30 November 2009

Day 98--Crossing the International Date Line, Enroute to Hawaii

29 November (Sunday after our two Saturdays). 28°52’ N, 173°44’ E. Course: 107. Speed: 15 knots.

Though we don’t cross the international date line until this evening, sometime between 1800 and 1900 hours, the ship declared yesterday as our fall-back day, when we lose all the hours we’ve gained over the past 3+ months and are now behind the U.S. Early yesterday, we were 18 hours ahead of Chicago. Tomorrow, after yet another lost hour, we’ll be only 5 hours behind. One more hour to lose before we arrive in Honolulu. Most people on board are saying, “This ain’t the right direction to travel if you’re heading around the world.” Especially on this long, long leg across the Pacific, we’re all suffering a little boat-lag.

Moreover, the Pacific has been anything but pacific. We’ve been rocking and rolling since we sailed out into the ocean last Tuesday night. Most voyageurs have well-seasoned sea legs by now, so mal de mer hasn’t been much of a problem. But a moving house gets old, and it’s especially tough on tired joints. My right knee—the original equipment—has been aching since my long walk around Shanghai. Now, with the ship swaying constantly, both knees need to make quick adjustments as I walk down a hall or climb stairs. And the adjustments are involuntary, the kind we learn when we first start to walk and find ways to keep our balance. The ship sways right, I feel myself swaying with it, my right leg does what it’s supposed to do and locks slightly to keep me from falling, and a sharp pain shoots through the knee. Holding onto the rails that run throughout the ship helps. But only a little.
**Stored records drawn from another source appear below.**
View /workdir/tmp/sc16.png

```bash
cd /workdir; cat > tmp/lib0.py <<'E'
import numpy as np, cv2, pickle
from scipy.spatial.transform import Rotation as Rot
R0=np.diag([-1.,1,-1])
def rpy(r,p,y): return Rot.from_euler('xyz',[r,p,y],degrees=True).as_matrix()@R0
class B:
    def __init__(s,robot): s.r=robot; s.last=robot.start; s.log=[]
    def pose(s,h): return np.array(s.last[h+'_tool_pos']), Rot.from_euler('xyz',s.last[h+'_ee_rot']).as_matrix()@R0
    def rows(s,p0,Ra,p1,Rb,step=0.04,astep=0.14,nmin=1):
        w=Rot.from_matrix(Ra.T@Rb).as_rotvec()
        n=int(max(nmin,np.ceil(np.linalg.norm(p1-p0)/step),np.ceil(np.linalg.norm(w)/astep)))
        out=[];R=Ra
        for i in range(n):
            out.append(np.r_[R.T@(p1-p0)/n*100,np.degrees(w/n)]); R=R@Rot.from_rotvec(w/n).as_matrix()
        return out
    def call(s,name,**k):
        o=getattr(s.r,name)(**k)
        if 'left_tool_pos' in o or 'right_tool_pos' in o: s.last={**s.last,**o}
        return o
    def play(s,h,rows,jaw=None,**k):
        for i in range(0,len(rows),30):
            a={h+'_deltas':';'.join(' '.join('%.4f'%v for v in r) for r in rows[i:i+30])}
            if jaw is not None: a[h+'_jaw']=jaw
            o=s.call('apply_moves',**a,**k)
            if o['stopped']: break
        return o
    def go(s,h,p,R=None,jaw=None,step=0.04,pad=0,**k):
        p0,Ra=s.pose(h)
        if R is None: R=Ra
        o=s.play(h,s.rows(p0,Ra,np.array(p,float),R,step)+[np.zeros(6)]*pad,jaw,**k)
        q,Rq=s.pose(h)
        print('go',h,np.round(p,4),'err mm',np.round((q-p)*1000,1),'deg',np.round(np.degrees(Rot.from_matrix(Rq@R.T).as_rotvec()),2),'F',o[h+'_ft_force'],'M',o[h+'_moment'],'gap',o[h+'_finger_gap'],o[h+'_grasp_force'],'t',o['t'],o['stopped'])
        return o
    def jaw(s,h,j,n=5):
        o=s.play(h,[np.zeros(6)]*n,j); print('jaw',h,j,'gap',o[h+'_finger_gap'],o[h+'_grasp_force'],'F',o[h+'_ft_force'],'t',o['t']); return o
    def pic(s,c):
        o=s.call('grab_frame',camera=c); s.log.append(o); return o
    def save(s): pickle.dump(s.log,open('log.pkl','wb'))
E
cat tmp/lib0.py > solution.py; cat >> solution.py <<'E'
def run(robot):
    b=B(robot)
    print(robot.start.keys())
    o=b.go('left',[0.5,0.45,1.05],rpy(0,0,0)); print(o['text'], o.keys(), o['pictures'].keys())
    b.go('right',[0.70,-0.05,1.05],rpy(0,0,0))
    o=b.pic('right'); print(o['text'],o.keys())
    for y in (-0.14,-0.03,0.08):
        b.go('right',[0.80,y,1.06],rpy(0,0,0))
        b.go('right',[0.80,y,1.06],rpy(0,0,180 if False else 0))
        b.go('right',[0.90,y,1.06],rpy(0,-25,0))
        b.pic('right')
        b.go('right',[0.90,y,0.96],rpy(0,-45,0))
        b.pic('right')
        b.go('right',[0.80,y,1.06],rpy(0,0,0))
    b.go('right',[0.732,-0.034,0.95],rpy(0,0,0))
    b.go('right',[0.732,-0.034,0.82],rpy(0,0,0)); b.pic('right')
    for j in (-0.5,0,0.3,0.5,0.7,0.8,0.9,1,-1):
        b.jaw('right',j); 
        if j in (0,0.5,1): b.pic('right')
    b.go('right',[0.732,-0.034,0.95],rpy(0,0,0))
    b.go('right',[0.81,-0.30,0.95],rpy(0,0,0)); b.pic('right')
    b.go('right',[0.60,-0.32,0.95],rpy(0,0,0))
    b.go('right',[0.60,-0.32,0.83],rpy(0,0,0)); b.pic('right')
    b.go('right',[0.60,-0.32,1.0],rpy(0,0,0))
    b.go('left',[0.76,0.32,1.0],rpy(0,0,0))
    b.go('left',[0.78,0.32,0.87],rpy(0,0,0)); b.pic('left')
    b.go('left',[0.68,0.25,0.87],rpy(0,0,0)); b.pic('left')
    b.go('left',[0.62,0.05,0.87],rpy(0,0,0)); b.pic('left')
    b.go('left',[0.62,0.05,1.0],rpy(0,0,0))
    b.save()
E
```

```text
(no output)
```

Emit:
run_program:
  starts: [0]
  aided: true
Most of us are looking forward very much to seeing Coronado Island off the bow.

I’m starting to make plans for my re-entry into the real, wonderfully boring world of suburban Chicago. I think some serious decompression time will be in order—lots of time sitting on my own couch, watching football and holiday specials on TV, and sleeping in a still bed. I’m planning a 3-day visit to Nevada immediately after arriving in San Diego. We’ll need a few hours to clear the ship and arrange shipment of boxes and bags. Then I fly to Vegas, arriving early evening for 3 days with daughters, son, and grandkids.

On the 18th, I fly from Las Vegas to Washington DC, where Haley will be preparing for her first concert with the Navy Band: their annual holiday concert in Constitution Hall. I’ll see her new digs just a few blocks from the National Mall and the Navy Yard, I expect to be treated to a free meal or two, and, of course, I’ll attend the concert Saturday night. I’m looking forward very much to watching Sailor (Musician 1st Class) Bangs play her flute with one of the great bands in the world.

Finally, Sunday night the 20th, I’ll head back to Chicago and Libertyville. Refuge! A home that doesn’t move.

But, once again, I’m ahead of myself. Back to Kobe and Hiroshima.

Kobe and Hiroshima

I woke at 0800 on Monday the 23rd to find us already tied tight to the dock in Kobe. The arrival and docking process has become so routine I don’t even try to get up to watch anymore.

Kobe’s arrival terminal wasn’t as impressive as the one in Yokohama: older, a few patches of rust running along the 3-story, 60s-style, white, glass-and aluminum building that ran the entire length of the 2,000-foot dock—long enough for two large cruise ships to tie up, though we were the only ones there at the moment.

Bob Chapel had left me a note before he departed the ship in Yokohama asking if I’d wait for him on Monday before heading for the train station to catch the Shinkansen (bullet train) to Hiroshima. Maria was going to Kyoto, and Bob, true to form, had “seen enough temples.” At 8:30, Bob appeared at my cabin door, and by 9:15, we were on the subway to Shinkobe, the bullet train station serving Kobe.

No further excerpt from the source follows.